Curiosity Meets Martian Dunes

In December, the rover Curiosity reached some sand dunes on Mars, giving us the first views of these dunes taken from the ground instead of from above. It’s impressive how the dune seems to shoot straight up from the rocks here!

In fact this slope—the steep downwind slope of one of “Bagnold Dunes” along the northwestern flank of Mount Sharp—is just about 27°. But mountaineers will confirm that slopes always looks steeper than they are.

The wind makes this dune move about one meter per year.

For more, see:

• NASA, NASA Mars rover Curiosity reaches sand dunes, 10 December 2015.

• Jet Propulsion Laboratory, Mastcam telephoto of a Martian dune’s downwind face, 4 January 2016.

• Jet Propulsion Laboratory, Slip face on downwind side of ‘Namib’ sand dune on Mars, 6 January 2016.

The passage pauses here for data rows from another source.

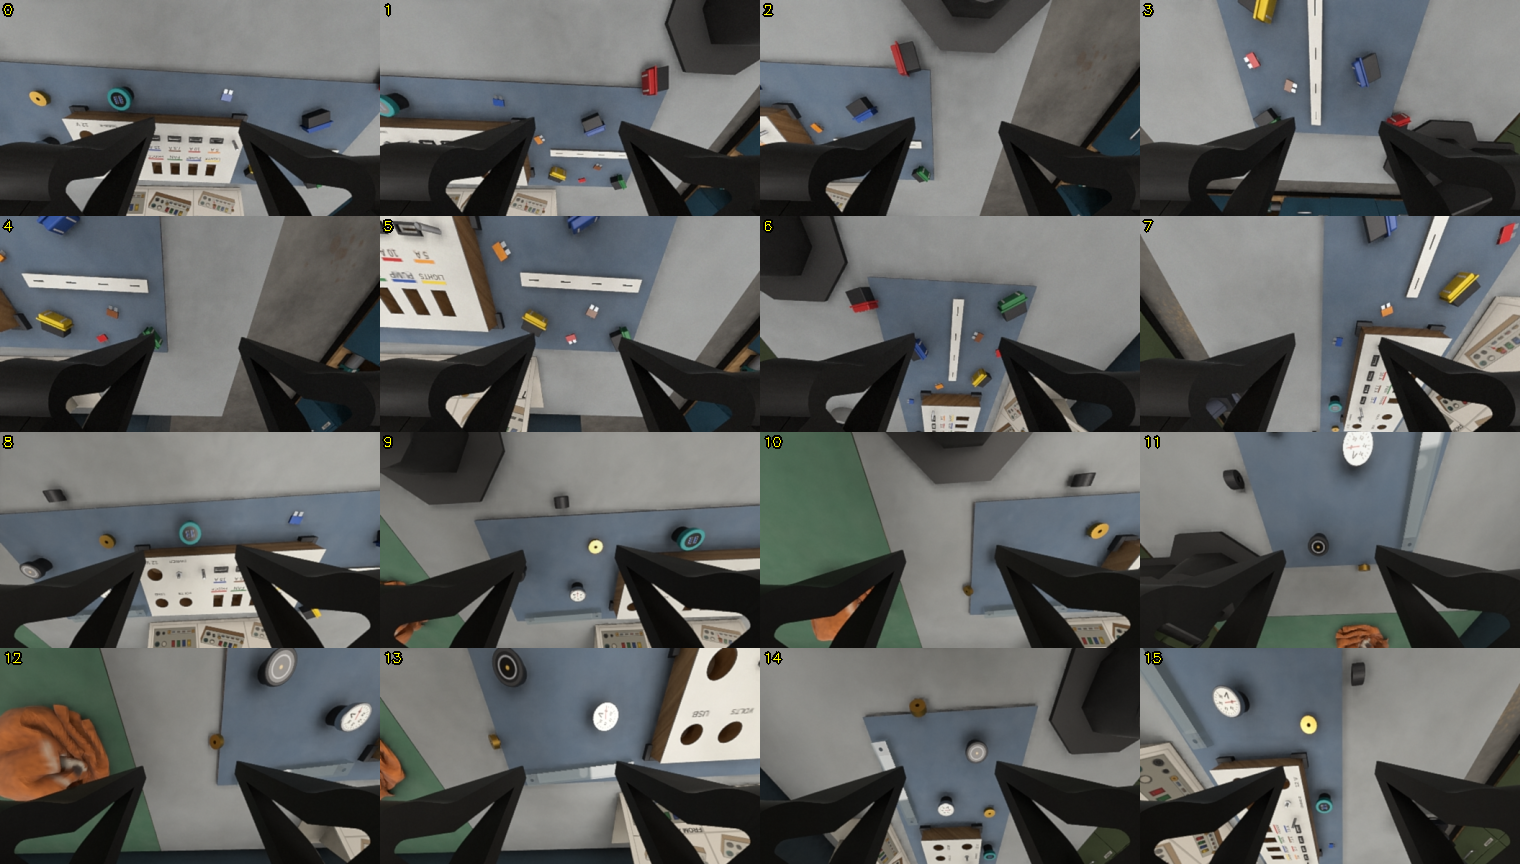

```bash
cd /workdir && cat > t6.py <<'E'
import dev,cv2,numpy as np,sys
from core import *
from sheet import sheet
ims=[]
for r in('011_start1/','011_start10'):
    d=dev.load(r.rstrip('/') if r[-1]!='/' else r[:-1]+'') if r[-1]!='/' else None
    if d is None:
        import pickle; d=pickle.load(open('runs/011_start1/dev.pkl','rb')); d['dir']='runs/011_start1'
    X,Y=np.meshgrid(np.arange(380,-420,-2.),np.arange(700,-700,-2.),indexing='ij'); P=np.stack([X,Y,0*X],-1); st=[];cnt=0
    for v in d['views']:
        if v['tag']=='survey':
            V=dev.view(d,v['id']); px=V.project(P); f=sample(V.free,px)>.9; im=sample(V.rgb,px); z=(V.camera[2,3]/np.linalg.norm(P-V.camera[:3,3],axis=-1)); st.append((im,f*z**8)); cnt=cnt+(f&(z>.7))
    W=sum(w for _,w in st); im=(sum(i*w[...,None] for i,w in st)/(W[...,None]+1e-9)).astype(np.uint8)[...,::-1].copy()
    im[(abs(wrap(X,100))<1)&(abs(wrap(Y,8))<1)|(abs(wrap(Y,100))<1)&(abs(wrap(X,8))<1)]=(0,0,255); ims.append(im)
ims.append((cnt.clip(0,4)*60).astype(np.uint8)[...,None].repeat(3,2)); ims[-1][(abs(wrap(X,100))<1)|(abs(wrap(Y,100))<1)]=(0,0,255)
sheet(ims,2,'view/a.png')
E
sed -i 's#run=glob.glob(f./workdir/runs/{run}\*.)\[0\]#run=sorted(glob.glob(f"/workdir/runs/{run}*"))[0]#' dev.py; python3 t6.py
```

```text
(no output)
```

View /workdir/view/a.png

4 Responses to Curiosity Meets Martian Dunes

  1. Your G+ post had me reading all sorts of things about the differences in the “angle of repose” between Earth and Mars. Which theoretically isn’t gravity dependant although there’s some evidence (including the photo in your post) that there are in fact differences.
    I was ready to enjoy the conversation on your G+ post and noticed, sadly, you’ve disabled your comments. Please reconsider.

    • John Baez says:

      Yes, the dependence—or lack thereof!—of the angle of repose on the acceleration of gravity is a fascinating puzzle. I’d forgotten that when posting this article. What did you learn about this?

      I no longer enable comments on any of my G+ posts. For reasons explained here, I find G+ to be a frustrating place for conducting conversations. I don’t want to spend time there anymore. So if people want to talk to me, they’ll have to come here, or send me an email. I just post things on G+ to remind people that I still exist.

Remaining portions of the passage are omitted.